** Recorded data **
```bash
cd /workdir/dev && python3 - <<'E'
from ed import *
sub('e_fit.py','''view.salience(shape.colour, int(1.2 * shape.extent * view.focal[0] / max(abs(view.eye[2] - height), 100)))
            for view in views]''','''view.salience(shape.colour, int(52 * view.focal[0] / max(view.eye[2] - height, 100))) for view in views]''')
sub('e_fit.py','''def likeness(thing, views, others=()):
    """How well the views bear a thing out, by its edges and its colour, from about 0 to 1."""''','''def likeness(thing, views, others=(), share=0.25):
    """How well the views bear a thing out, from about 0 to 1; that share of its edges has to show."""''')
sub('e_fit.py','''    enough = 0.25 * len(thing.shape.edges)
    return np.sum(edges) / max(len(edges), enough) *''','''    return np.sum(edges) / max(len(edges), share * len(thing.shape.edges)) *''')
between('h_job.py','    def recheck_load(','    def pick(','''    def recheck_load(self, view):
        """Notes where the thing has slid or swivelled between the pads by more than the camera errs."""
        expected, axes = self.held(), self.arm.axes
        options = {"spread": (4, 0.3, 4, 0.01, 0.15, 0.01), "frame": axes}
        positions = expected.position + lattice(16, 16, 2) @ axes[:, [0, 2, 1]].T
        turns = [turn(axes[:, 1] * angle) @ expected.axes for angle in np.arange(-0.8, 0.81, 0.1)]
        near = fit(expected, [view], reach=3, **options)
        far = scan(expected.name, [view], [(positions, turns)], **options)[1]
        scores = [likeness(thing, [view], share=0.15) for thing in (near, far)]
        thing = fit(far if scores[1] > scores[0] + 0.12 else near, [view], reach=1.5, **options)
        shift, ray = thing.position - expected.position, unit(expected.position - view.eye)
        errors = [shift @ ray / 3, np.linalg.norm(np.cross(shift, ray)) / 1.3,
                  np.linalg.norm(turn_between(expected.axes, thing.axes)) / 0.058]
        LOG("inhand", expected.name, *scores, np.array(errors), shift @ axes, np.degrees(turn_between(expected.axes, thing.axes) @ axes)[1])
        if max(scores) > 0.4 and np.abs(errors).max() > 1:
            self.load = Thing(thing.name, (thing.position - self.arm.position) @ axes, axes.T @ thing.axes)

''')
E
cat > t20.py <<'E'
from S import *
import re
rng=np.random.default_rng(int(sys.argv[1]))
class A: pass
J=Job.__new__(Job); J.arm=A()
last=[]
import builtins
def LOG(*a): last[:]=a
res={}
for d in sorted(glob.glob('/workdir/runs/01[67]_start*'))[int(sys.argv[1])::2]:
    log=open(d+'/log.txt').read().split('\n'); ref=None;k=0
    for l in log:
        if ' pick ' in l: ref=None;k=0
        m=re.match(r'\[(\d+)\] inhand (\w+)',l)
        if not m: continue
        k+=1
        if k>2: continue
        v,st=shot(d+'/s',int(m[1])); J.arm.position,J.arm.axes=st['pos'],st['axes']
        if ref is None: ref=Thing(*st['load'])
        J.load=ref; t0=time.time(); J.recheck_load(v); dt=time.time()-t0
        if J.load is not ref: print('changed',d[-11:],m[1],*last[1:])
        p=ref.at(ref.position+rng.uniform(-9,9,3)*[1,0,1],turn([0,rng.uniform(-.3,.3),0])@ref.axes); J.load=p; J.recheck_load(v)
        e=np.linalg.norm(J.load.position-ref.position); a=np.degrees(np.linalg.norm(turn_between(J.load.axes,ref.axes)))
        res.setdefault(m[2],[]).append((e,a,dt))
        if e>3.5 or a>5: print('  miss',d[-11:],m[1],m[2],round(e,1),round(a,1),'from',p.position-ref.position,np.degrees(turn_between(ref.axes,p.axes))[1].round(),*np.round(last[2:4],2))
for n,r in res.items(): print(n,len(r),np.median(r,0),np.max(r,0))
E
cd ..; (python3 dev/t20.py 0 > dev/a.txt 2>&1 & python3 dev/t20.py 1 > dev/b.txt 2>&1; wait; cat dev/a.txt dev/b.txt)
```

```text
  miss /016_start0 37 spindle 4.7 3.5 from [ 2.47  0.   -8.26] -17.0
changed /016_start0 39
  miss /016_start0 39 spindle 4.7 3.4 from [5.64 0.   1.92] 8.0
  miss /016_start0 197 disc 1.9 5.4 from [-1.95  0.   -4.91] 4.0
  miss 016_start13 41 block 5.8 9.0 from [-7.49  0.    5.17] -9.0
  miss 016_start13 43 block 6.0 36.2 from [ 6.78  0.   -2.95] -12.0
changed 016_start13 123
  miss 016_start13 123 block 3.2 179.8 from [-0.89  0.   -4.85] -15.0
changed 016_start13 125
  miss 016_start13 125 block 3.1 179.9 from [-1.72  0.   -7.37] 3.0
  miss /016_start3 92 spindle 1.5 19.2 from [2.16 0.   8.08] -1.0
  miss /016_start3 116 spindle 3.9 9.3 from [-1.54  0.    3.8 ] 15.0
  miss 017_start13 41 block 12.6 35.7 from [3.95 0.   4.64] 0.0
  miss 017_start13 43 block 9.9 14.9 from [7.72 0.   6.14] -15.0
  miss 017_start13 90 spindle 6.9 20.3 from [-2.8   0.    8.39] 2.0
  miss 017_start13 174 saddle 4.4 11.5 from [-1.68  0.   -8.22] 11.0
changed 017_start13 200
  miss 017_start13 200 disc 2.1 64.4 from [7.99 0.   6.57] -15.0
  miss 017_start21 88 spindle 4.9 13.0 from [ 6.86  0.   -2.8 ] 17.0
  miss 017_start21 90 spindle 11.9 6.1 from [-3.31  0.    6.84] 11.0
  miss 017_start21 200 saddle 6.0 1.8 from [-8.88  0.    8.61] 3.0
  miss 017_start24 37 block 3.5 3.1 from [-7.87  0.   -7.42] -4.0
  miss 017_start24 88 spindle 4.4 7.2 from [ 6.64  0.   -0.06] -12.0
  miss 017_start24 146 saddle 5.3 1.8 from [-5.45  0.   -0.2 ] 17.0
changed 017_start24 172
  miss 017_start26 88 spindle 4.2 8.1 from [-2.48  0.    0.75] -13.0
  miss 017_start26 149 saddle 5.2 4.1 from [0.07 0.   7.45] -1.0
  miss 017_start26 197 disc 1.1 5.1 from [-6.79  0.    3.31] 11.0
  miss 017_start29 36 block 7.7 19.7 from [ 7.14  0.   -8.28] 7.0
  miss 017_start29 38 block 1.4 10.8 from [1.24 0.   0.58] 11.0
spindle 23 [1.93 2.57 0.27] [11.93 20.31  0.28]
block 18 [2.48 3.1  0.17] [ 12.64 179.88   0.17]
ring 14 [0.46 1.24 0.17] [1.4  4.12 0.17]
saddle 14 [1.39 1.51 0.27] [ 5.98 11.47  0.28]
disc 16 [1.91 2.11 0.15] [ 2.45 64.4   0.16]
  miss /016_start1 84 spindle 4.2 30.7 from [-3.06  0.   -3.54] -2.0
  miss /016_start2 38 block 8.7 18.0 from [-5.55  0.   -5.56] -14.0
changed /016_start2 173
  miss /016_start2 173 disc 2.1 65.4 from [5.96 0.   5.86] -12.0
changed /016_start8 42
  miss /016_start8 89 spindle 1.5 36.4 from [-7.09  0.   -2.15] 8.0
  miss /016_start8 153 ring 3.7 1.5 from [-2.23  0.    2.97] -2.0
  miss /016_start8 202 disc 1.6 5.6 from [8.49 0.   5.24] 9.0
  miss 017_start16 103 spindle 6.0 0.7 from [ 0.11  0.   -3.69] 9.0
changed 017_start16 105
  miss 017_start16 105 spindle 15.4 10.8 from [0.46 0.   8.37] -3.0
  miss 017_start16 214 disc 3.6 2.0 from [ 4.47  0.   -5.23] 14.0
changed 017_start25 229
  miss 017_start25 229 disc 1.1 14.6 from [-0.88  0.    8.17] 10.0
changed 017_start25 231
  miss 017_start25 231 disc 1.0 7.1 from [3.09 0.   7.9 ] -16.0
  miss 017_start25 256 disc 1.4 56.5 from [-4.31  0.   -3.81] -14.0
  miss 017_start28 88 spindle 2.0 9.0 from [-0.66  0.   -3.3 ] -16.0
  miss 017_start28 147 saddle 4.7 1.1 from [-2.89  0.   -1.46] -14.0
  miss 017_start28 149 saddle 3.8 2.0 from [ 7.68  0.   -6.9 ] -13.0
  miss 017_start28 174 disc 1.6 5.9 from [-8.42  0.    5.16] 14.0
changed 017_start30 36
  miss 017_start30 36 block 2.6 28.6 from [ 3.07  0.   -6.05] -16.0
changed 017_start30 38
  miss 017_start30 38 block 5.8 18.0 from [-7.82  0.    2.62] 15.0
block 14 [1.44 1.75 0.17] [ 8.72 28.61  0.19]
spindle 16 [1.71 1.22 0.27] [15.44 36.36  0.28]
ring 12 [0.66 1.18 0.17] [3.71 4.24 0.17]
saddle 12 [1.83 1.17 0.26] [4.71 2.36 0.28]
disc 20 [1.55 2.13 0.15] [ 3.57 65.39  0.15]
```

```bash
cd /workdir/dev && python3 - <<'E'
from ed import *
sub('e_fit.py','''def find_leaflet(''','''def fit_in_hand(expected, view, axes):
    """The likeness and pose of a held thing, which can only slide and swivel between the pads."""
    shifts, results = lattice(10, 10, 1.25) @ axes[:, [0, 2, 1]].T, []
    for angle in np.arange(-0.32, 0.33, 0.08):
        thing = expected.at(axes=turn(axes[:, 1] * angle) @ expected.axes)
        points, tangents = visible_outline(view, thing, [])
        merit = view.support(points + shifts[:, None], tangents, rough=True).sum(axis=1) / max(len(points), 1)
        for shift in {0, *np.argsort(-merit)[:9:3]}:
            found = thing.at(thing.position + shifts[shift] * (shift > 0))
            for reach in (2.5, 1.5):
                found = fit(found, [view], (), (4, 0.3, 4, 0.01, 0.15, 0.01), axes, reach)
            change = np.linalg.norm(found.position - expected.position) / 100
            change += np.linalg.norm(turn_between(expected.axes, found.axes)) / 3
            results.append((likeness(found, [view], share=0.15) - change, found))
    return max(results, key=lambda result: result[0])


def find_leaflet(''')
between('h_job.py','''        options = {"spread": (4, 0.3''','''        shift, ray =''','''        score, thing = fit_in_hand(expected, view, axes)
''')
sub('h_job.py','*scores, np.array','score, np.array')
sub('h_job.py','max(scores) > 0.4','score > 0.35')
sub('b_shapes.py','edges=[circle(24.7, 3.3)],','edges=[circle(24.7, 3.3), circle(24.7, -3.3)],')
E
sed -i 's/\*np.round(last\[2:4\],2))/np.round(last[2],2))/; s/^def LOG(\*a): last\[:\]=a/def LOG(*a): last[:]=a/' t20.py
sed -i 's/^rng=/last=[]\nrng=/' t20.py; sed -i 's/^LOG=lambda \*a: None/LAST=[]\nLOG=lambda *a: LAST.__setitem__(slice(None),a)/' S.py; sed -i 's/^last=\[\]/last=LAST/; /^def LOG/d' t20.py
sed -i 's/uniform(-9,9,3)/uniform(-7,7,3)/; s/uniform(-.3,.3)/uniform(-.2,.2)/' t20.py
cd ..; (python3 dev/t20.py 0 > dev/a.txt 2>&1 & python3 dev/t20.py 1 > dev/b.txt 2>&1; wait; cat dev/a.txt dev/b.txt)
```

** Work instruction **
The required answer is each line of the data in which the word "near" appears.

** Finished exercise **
        near = fit(expected, [view], reach=3, **options)
        scores = [likeness(thing, [view], share=0.15) for thing in (near, far)]
        thing = fit(far if scores[1] > scores[0] + 0.12 else near, [view], reach=1.5, **options)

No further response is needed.